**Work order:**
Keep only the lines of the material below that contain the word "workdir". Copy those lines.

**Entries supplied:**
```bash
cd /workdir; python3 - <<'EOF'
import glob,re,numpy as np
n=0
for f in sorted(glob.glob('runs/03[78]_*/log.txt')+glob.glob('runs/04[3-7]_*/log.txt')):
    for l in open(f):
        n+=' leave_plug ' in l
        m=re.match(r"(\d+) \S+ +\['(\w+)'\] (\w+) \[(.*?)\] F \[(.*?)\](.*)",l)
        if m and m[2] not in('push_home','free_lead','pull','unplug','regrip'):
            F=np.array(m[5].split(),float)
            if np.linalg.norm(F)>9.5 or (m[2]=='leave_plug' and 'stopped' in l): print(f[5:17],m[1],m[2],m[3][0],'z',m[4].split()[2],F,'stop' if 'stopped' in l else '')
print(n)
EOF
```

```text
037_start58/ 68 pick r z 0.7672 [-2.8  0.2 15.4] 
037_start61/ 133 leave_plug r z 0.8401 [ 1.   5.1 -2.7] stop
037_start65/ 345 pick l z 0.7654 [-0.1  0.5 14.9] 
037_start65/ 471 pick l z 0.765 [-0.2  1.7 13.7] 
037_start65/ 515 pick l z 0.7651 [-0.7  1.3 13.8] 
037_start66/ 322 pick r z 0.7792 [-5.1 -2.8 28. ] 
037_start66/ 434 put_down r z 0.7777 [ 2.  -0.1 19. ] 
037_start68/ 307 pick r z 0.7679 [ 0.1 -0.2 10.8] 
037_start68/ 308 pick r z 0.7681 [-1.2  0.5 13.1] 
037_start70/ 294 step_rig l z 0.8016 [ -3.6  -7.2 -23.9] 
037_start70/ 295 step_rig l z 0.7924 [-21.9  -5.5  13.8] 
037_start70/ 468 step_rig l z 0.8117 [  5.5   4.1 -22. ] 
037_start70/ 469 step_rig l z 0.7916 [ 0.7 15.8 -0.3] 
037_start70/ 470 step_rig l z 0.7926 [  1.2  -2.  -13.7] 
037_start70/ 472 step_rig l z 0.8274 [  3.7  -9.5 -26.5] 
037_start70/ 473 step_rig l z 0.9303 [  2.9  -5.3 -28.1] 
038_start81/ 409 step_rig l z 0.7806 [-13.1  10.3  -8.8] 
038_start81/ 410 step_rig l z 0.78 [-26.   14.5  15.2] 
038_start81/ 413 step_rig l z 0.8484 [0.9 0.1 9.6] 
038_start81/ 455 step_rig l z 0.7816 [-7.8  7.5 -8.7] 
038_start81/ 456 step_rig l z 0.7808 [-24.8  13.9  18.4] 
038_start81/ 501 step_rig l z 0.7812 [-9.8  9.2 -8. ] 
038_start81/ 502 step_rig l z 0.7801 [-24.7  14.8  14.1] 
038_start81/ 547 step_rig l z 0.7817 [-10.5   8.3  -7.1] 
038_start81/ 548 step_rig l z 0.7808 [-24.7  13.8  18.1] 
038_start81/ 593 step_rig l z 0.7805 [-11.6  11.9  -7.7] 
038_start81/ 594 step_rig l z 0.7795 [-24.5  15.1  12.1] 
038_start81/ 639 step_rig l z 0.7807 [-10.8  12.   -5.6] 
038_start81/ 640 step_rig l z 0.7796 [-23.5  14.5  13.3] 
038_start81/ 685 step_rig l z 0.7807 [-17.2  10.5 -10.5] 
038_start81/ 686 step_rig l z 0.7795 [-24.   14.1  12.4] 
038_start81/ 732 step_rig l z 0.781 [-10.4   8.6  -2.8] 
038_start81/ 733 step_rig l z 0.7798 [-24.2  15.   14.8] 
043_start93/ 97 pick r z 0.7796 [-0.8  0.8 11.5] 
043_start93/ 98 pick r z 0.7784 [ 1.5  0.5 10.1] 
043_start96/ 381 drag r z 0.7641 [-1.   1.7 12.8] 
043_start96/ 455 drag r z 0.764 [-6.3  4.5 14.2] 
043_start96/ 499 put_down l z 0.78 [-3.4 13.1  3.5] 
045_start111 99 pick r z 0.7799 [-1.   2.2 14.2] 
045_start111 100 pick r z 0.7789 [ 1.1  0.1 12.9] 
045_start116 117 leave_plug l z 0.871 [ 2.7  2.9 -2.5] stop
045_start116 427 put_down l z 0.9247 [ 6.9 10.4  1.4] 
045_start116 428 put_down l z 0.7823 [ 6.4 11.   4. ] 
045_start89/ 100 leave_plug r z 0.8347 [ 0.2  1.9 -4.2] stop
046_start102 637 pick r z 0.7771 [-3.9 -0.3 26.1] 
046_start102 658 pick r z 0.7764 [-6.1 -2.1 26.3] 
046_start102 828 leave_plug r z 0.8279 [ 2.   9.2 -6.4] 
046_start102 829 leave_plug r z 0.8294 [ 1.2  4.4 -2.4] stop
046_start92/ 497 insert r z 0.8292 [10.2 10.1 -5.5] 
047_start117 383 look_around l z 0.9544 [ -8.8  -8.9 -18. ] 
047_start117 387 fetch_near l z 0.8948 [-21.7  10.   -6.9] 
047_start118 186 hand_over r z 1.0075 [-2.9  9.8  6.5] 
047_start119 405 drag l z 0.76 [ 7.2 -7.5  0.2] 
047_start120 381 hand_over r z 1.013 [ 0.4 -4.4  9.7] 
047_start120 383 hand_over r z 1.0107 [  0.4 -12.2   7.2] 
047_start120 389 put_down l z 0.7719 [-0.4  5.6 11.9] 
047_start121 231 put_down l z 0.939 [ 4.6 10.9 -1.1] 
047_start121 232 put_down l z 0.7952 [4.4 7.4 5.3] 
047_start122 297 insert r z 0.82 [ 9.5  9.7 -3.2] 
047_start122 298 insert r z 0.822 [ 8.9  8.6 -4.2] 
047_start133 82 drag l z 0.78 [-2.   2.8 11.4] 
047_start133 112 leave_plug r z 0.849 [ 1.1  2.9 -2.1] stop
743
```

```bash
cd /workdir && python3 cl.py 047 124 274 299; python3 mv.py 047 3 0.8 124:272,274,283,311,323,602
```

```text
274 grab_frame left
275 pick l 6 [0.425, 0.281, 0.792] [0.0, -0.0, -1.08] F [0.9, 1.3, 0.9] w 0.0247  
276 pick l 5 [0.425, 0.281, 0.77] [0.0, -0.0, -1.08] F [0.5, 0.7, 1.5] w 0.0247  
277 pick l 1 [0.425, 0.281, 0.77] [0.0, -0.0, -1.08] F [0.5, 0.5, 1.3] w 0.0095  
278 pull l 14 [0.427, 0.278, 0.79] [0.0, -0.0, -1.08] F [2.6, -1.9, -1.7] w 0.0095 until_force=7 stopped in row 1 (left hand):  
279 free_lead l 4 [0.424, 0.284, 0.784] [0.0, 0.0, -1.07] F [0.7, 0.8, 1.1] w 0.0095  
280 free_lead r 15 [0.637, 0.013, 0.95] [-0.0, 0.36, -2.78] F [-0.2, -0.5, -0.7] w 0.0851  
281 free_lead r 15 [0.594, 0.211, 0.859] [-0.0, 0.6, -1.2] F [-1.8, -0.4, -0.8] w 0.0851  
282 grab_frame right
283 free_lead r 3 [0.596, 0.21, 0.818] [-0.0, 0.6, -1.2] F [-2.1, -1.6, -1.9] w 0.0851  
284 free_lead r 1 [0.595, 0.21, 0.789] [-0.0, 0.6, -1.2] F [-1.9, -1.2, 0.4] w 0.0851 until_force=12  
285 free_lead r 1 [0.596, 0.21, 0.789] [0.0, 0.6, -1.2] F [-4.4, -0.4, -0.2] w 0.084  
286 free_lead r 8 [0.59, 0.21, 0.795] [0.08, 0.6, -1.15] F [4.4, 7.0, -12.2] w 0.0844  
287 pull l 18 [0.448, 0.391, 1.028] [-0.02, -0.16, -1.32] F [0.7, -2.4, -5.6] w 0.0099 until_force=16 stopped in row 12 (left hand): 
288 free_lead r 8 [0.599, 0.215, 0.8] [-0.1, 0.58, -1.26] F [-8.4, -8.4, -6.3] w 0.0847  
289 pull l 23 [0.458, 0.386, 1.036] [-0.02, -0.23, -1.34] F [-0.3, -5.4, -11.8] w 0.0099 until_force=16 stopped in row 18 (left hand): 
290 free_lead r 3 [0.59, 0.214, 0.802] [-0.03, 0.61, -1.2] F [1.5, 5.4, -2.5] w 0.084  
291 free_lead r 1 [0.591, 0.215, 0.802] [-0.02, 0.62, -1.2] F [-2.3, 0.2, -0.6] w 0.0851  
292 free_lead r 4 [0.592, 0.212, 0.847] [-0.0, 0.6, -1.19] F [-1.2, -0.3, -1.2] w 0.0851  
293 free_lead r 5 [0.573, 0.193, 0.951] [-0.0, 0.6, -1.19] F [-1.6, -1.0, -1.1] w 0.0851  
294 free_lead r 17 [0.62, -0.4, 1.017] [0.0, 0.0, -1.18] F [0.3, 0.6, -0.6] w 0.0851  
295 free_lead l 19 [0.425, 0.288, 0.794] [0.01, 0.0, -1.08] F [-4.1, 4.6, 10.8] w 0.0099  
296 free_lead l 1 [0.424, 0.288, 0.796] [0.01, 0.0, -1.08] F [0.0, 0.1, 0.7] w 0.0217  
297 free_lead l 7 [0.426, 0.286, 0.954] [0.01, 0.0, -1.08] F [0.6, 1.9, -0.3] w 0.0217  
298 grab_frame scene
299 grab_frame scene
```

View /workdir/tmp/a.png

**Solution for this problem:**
cd /workdir; python3 - <<'EOF'
cd /workdir && python3 cl.py 047 124 274 299; python3 mv.py 047 3 0.8 124:272,274,283,311,323,602
View /workdir/tmp/a.png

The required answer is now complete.